Editora: Contraponto
ISBN: 978-85-8591-017-4
Tradução: Estela dos Santos Abreu
Opinião: ★★★★★
Páginas: 240
Sinopse: Mais
importante obra teórica produzida no contexto que precedeu os acontecimentos de
Maio de 1968, A sociedade do espetáculo é um livro genial e único,
precursor de toda análise crítica da moderna sociedade de consumo. Para Antonio
Negri, é um dos dez livros mais importantes do século. Para Jean–Jacques
Pauvert, “não antecipou 1968, como normalmente se diz; antecipou o século XXI”.
Está certo: nunca a tirania das imagens e a submissão alienante ao império da
mídia, denunciadas por Debord, foram tão fortes como agora. Nunca os
profissionais do espetáculo tiveram tanto poder: invadiram todas as fronteiras
e conquistaram todos os domínios — da arte à economia, da vida cotidiana à
política —, passando a organizar de forma consciente e sistemática o império da
passividade. O livro é, sem dúvida, a mais aguda crítica à sociedade que se
organiza em torno dessa falsificação da vida comum. A edição brasileira inclui
dois trabalhos posteriores — um de 1979, outro de 1988 — em que Debord comenta
sua própria obra.
Filósofo, agitador social, diretor de cinema, Guy Debord
se definia como ‘doutor em nada’ e pensador radical. Ligou-se nos anos 50 à
geração herdeira do dadaísmo e do surrealismo.

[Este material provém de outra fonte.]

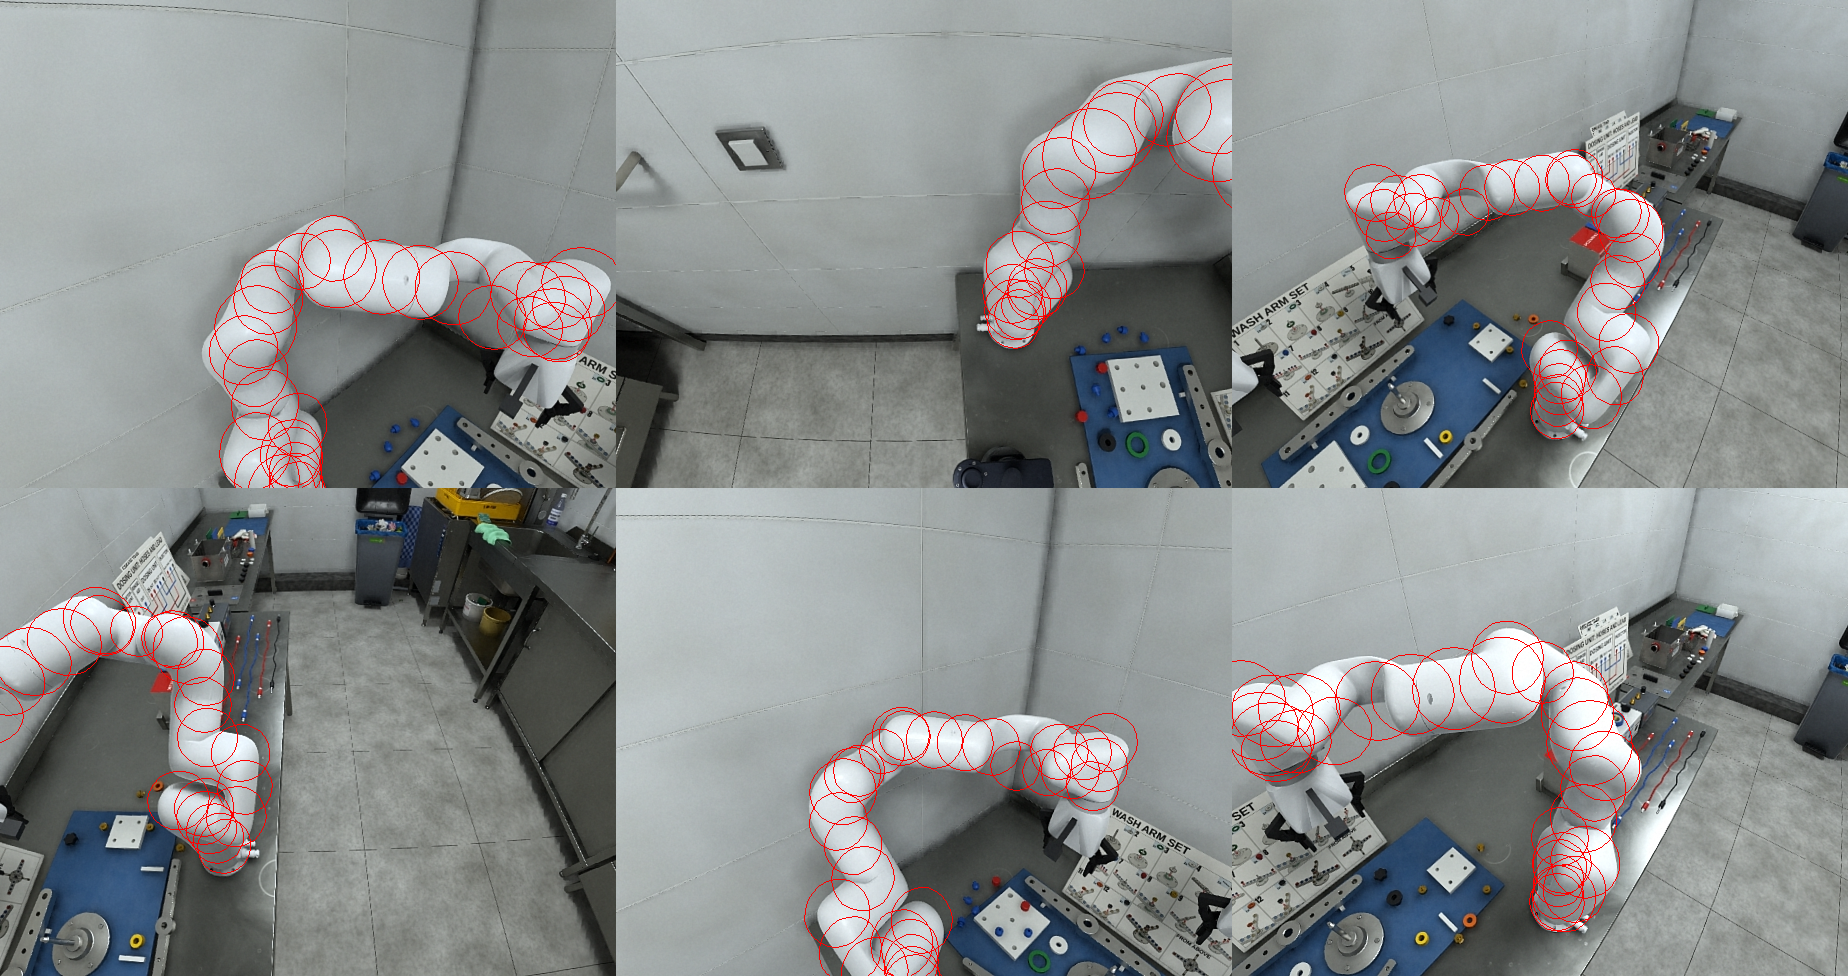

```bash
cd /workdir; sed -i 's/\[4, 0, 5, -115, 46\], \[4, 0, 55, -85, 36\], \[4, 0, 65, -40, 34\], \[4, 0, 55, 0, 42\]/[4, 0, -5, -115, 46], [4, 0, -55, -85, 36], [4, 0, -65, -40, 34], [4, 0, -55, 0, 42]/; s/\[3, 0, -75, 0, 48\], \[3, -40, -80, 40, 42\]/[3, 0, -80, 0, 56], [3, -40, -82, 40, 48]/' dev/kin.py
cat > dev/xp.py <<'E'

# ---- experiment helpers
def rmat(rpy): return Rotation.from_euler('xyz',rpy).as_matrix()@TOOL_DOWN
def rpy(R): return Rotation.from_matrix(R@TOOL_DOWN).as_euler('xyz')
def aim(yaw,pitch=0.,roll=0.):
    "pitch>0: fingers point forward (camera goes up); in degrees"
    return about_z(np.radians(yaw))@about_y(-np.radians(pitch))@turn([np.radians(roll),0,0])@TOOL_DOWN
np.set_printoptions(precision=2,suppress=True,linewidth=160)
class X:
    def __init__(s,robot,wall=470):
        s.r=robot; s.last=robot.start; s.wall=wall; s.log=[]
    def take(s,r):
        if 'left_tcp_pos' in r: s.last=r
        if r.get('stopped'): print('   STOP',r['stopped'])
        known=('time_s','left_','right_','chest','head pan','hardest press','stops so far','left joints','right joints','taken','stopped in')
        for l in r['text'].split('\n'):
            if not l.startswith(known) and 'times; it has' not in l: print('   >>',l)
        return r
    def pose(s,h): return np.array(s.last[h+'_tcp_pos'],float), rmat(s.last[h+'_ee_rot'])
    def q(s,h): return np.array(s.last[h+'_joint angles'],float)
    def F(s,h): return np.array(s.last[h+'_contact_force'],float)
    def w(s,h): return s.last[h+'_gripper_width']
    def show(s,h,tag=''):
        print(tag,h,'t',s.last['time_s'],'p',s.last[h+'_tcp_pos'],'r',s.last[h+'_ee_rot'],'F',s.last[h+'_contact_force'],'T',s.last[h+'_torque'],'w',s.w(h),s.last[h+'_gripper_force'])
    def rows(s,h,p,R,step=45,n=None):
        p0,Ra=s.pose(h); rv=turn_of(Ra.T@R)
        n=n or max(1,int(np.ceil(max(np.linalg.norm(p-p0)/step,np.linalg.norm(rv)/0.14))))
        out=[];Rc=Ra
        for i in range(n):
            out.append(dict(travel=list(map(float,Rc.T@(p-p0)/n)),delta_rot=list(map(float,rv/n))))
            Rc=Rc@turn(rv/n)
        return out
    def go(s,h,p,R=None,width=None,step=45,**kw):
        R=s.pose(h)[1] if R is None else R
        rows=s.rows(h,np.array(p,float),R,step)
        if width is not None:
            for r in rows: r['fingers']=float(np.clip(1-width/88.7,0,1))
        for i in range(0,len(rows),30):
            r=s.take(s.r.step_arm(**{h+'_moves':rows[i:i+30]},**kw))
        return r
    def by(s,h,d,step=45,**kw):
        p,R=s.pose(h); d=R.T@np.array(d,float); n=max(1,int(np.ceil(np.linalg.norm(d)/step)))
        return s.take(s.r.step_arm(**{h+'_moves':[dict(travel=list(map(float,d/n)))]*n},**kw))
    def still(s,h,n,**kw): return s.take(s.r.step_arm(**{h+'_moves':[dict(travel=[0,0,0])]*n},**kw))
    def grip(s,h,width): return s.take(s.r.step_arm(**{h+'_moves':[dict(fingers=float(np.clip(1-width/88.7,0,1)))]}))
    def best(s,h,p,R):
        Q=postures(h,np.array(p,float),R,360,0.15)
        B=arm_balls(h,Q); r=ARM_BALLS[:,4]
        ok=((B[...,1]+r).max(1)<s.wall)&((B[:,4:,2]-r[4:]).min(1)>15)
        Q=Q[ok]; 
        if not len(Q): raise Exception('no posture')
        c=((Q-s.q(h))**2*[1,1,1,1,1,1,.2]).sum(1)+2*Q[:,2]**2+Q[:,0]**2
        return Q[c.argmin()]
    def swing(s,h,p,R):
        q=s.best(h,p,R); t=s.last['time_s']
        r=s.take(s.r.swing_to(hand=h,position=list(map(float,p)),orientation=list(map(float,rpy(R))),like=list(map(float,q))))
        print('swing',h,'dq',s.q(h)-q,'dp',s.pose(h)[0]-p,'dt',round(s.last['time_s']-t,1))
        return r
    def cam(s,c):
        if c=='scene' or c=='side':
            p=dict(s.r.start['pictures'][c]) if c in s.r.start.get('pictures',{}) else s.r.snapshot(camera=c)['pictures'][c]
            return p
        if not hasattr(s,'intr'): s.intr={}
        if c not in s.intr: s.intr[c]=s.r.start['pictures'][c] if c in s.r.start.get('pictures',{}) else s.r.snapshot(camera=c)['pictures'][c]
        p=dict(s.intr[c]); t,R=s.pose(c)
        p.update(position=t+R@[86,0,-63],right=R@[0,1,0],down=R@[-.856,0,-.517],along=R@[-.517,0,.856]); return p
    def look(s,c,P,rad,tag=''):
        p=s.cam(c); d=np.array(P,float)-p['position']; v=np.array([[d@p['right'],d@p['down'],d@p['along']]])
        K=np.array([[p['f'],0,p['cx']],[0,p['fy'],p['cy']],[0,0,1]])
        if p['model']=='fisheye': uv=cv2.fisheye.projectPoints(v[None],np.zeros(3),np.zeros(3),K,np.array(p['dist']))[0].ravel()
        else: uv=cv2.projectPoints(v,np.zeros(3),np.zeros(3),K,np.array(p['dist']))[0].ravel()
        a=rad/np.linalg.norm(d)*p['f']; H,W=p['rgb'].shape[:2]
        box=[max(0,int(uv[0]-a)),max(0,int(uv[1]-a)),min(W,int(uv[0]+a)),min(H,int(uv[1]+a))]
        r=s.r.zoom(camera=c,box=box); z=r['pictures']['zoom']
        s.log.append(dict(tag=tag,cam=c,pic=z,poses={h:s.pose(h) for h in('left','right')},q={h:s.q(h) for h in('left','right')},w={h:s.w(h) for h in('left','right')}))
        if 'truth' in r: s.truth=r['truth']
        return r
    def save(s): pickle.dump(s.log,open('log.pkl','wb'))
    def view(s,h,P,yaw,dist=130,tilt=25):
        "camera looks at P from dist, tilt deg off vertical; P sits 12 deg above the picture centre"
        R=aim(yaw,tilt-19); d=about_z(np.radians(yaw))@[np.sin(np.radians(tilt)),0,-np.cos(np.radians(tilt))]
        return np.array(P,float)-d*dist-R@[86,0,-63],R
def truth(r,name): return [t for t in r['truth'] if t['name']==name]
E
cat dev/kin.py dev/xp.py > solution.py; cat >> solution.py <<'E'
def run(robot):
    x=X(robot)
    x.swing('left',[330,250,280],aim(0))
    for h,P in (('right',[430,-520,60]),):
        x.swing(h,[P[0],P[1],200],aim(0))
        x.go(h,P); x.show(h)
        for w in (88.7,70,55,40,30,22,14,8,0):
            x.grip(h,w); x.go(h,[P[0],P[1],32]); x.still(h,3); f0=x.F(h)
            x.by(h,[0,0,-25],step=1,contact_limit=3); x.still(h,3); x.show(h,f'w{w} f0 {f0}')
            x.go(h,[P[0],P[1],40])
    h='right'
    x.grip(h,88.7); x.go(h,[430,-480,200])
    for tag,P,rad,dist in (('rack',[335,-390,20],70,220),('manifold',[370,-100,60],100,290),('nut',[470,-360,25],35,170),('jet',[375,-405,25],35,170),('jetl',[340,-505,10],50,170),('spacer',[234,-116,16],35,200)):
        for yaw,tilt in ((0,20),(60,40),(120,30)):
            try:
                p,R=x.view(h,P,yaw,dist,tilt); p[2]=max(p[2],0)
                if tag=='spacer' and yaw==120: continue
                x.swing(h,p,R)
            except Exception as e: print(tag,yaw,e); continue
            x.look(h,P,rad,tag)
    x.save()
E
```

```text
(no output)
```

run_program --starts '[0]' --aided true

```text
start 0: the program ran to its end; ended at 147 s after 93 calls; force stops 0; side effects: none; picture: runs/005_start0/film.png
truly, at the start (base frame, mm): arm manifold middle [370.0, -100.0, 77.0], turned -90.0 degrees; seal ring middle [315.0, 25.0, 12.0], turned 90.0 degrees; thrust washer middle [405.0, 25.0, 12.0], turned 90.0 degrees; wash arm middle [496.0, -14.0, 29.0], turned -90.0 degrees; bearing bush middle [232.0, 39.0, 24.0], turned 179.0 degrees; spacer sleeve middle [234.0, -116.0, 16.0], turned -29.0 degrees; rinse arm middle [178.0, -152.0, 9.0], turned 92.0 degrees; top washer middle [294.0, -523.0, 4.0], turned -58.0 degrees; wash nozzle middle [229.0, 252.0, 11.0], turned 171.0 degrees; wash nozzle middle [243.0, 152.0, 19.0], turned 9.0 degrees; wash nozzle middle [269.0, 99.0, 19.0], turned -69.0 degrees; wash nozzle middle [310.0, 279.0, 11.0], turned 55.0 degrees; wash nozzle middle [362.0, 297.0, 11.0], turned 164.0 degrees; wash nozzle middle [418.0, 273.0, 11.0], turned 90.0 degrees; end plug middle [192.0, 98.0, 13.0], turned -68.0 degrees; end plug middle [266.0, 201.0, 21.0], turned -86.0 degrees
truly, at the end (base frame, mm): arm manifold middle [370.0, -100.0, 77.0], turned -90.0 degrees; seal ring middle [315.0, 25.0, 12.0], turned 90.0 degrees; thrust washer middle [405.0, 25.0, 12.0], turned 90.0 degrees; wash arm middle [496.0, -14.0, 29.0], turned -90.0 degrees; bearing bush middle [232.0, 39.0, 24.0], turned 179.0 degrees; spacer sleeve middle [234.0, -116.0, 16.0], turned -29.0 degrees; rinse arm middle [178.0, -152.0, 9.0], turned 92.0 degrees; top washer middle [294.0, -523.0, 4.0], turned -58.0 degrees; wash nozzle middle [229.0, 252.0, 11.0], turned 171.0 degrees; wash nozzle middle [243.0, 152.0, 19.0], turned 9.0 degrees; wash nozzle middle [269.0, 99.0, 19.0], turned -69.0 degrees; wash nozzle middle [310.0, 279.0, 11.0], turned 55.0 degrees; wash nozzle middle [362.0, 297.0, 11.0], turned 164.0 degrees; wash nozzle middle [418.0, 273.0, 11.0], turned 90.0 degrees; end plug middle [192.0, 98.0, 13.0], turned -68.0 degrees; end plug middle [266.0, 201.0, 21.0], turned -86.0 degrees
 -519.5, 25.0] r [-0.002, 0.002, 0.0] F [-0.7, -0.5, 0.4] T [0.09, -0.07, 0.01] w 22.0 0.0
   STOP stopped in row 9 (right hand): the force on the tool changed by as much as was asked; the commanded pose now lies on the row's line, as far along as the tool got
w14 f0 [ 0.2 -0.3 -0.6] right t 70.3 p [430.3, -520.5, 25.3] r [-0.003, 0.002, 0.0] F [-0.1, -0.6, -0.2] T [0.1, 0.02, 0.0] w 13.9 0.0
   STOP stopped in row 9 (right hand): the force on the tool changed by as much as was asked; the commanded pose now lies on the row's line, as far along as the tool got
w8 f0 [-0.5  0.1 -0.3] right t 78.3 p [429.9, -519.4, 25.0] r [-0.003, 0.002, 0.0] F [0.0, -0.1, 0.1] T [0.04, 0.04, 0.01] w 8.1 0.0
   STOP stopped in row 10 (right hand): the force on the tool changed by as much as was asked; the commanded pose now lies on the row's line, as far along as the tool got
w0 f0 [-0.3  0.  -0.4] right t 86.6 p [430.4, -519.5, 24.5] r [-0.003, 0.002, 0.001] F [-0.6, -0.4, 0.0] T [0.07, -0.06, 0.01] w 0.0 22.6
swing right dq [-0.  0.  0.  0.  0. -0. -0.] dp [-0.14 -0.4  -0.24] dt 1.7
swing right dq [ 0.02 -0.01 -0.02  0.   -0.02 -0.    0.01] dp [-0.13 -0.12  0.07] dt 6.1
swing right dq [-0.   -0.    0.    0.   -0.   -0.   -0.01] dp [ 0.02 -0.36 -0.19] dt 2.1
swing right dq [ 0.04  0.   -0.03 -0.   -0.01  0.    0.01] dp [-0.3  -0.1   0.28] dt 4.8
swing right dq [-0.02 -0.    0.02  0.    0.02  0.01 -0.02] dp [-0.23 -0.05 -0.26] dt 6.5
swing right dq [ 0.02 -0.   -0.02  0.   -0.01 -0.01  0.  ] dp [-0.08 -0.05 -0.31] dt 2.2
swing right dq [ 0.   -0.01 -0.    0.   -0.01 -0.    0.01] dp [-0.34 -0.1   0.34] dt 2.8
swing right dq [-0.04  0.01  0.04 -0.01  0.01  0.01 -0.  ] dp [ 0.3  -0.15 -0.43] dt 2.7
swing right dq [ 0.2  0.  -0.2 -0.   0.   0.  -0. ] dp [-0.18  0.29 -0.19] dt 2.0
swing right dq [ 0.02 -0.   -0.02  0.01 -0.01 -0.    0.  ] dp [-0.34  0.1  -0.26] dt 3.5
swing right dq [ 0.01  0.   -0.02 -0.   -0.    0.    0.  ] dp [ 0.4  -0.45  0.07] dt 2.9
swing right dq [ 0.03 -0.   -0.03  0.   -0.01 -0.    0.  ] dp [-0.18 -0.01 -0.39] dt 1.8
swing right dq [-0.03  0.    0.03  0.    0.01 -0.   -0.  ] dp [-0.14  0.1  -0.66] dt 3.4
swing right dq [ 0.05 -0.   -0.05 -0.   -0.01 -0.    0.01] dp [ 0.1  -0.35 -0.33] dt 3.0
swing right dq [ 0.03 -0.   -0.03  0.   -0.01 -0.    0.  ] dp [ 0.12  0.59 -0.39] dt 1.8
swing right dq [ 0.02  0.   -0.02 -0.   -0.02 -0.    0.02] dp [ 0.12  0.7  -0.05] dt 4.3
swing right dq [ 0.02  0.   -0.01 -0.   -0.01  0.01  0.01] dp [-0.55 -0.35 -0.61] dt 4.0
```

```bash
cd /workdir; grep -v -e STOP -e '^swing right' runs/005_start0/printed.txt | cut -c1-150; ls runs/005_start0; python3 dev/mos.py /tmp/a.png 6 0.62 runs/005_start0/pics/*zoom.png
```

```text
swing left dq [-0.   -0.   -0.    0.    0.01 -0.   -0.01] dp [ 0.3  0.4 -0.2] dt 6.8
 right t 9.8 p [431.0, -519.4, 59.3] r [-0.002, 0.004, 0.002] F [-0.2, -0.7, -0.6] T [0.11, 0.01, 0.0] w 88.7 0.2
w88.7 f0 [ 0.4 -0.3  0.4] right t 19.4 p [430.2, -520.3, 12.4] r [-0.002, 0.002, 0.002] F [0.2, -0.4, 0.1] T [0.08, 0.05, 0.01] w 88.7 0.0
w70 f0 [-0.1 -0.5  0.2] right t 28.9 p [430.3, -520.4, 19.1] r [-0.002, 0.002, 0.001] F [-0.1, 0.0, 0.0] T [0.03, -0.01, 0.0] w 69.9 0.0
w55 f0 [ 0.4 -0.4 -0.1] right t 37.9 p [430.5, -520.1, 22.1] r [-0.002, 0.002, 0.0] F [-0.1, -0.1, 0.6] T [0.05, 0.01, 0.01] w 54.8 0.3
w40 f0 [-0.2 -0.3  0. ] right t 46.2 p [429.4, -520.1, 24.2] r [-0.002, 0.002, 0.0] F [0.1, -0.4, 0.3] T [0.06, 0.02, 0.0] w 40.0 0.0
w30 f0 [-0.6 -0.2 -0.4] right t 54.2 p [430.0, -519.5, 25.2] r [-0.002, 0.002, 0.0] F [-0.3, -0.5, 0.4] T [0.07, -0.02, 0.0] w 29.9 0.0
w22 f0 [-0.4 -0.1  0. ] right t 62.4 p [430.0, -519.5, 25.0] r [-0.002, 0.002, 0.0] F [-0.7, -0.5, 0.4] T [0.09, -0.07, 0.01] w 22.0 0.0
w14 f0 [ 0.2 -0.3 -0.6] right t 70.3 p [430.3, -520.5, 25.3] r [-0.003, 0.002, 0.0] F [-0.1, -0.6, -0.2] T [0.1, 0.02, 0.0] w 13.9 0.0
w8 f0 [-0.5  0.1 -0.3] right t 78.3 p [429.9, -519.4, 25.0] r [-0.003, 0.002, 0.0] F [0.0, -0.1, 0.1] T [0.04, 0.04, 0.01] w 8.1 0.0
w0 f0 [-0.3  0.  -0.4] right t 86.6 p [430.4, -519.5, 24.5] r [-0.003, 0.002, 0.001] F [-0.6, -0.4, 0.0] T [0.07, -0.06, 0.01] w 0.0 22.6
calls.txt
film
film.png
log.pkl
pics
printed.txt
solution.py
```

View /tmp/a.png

“É sabida a forte tendência dos homens para
repetir inutilmente os fragmentos simplificados das teorias revolucionárias
antigas, cuja usura lhes é escondida pelo simples fato de que não tentam
aplicá-las a qualquer luta efetiva, para transformar as condições em que se
encontram verdadeiramente; de tal forma que compreendem pouco melhor como estas
teorias puderam, com sortes diversas, ser determinantes nos conflitos doutros
tempos. Apesar disto, não oferece dúvida para quem examina friamente a questão,
que aqueles que querem abalar realmente uma sociedade estabelecida devem
formular uma teoria que explique fundamentalmente esta sociedade; ou pelo menos
que tenha todo o ar de dar dela uma explicação satisfatória. Assim que esta
teoria é um pouco divulgada, na condição de que o seja nos afrontamentos que
perturbam a tranquilidade pública, e mesmo antes dela chegar a ser exatamente
compreendida, o descontentamento por toda a parte em suspenso será agravado e
atiçado, pelo simples conhecimento vago da existência de uma condenação teórica
da ordem das coisas. E depois, é começando a dirigir com cólera a guerra da
liberdade, que todos os proletários podem tornar-se estrafegas.”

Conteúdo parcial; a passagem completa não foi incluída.